It is reported that Nationwide, one of the UK’s largest building societies, has made the decision to delay the launch of its SME lending programme.
According to the Financial Times, this decision was caused by regulators demanding Nationwide hold more capital in order to cushion itself against further downturns in the economy. As a result, it will not begin to lend to SMEs until 2016 rather than later this year as originally planned.
The Prudential Regulation Authority (PRA) has set Nationwide the challenge of lifting its leverage ratio to 3 per cent by the end of 2015. At present, its leverage ratio – the measure of the building society’s capital as a percentage of assets – is only 2 per cent, meaning that any loans which pose a risk could significantly affect Nationwide’s targets.
Rather than entering into the SME lending market, Nationwide will, for the moment, focus on increasing its market share of current accounts. Yet a spokesman reassured small businesses that Nationwide remains committed to providing loans in the future.
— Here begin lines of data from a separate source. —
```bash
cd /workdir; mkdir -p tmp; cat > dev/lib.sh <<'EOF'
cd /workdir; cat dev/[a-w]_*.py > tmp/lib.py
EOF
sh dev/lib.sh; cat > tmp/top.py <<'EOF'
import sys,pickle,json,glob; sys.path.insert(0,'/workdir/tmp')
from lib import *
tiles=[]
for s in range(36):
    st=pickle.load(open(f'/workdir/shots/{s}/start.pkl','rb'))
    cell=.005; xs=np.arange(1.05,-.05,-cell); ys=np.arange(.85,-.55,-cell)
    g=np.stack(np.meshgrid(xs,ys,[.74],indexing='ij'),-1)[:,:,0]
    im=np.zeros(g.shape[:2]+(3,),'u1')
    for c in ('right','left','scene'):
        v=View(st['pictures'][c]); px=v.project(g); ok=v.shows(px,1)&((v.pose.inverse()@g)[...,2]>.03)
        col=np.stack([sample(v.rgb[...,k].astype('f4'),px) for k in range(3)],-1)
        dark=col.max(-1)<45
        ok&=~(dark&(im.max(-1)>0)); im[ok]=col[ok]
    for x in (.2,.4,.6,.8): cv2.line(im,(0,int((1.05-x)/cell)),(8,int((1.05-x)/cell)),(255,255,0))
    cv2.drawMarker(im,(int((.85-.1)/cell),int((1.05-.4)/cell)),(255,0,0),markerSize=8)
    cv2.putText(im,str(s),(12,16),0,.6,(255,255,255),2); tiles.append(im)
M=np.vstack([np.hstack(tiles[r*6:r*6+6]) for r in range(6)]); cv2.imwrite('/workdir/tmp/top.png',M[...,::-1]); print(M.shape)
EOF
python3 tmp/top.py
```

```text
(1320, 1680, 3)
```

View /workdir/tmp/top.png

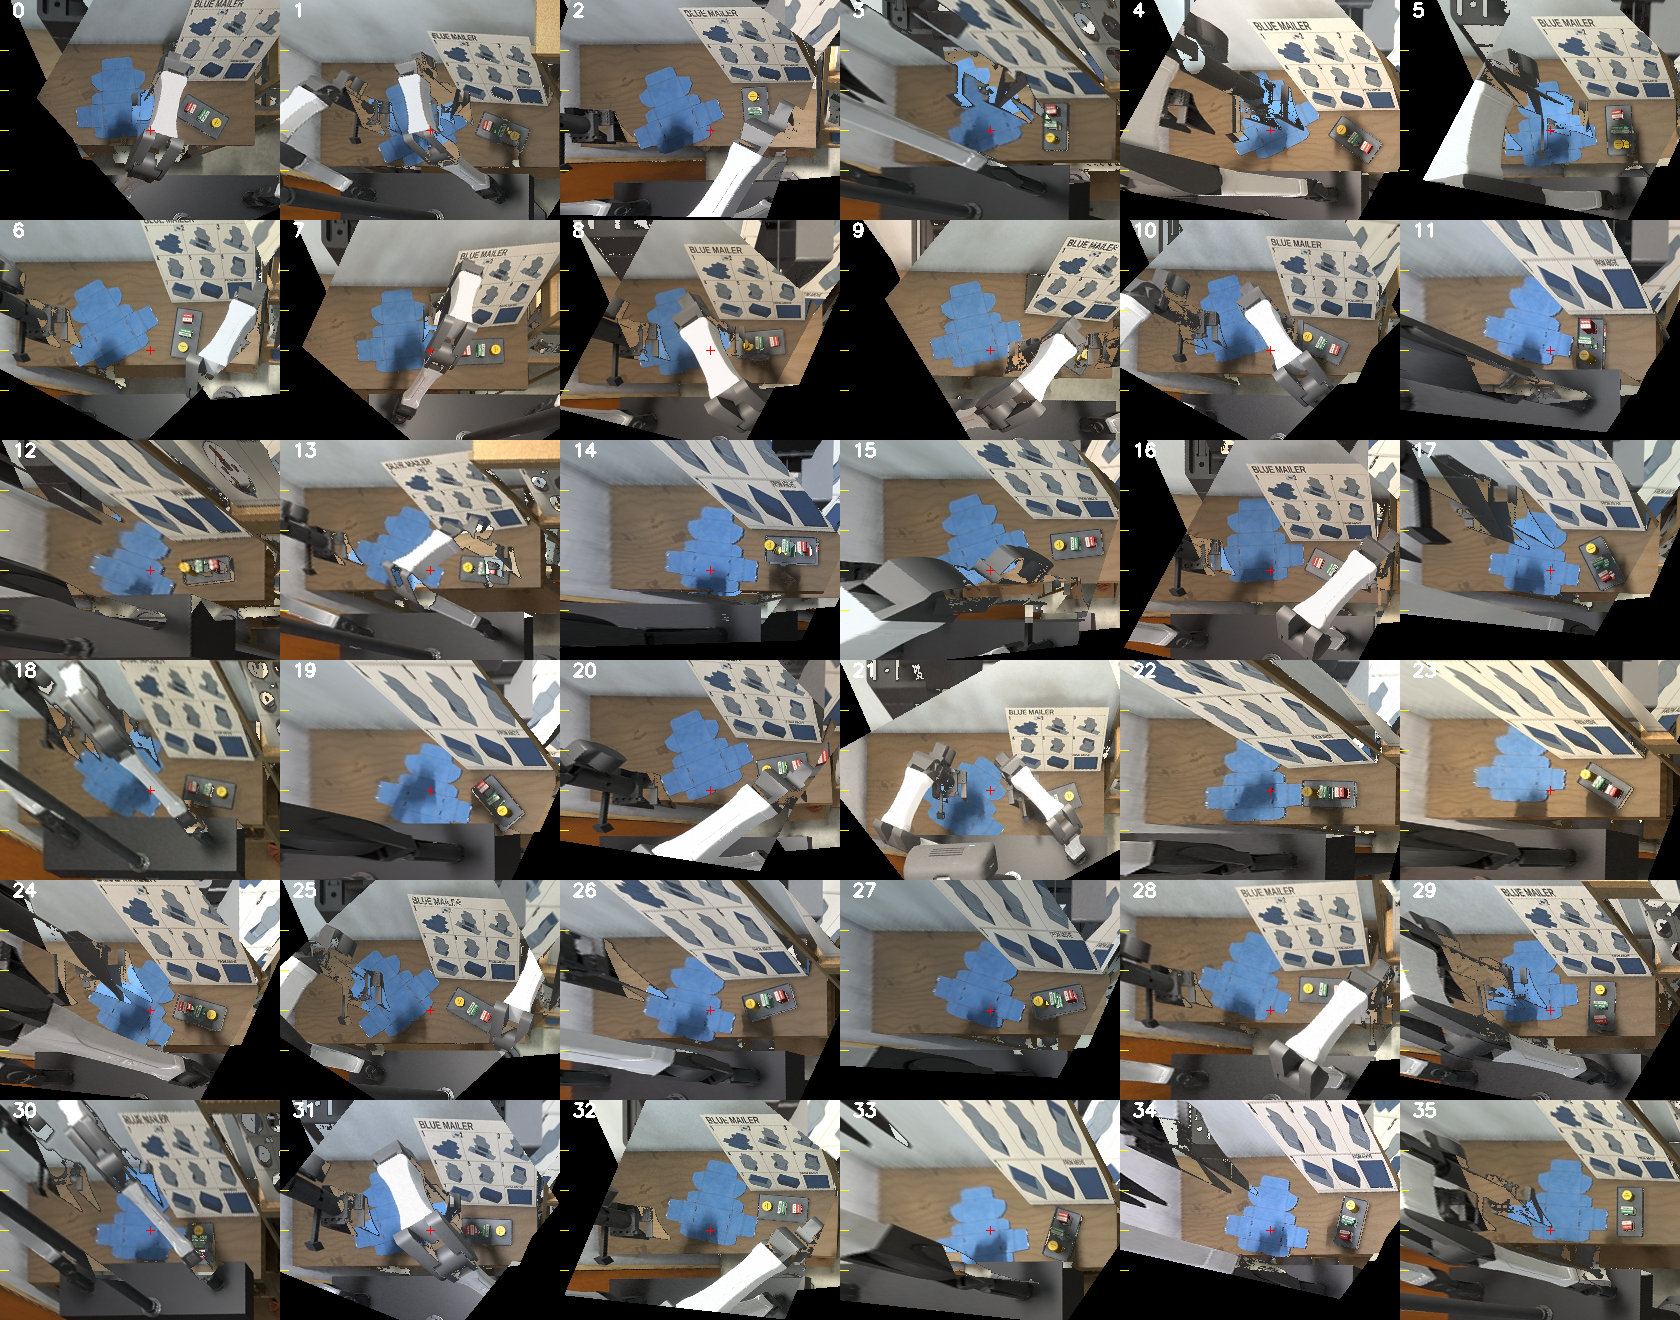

He said; “We have previously said that it is our strategic intention to enter the SME banking market and that we will do this at the right time for the society and our members. That remains our intention.”
However, this is likely to be of little comfort to SMEs currently struggling to acquire the capital required for growth. Furthermore, this move could prove detrimental to full economic recovery, as the government believes this recovery depends on the unblocking of a “credit logjam” preventing small firms from expanding and creating new jobs.
Business secretary Vince Cable entered into the debate last week, claiming that demands by regulatory bodies that banks raise their capital levels is in fact causing further stress within the economy.
He said; “One of the anxieties in the business community is that the so-called ‘capital Taliban’ in the Bank of England are imposing restrictions which at this delicate stage of recovery actually make it more difficult for companies to operate and expand.”
Of course, the UK cannot afford another banking crisis triggered by unsafe lending, as a further dip into recession could spell real trouble for consumer-reliant industries such as leisure and retail. However, with small businesses struggling to meet their expansion targets, surely the priority of both regulators and the government should be to find a safe middle ground which allows the economy, and SMEs, to flourish.
Do you think that banks increasing their levels of capital should come at the expense of SME lending?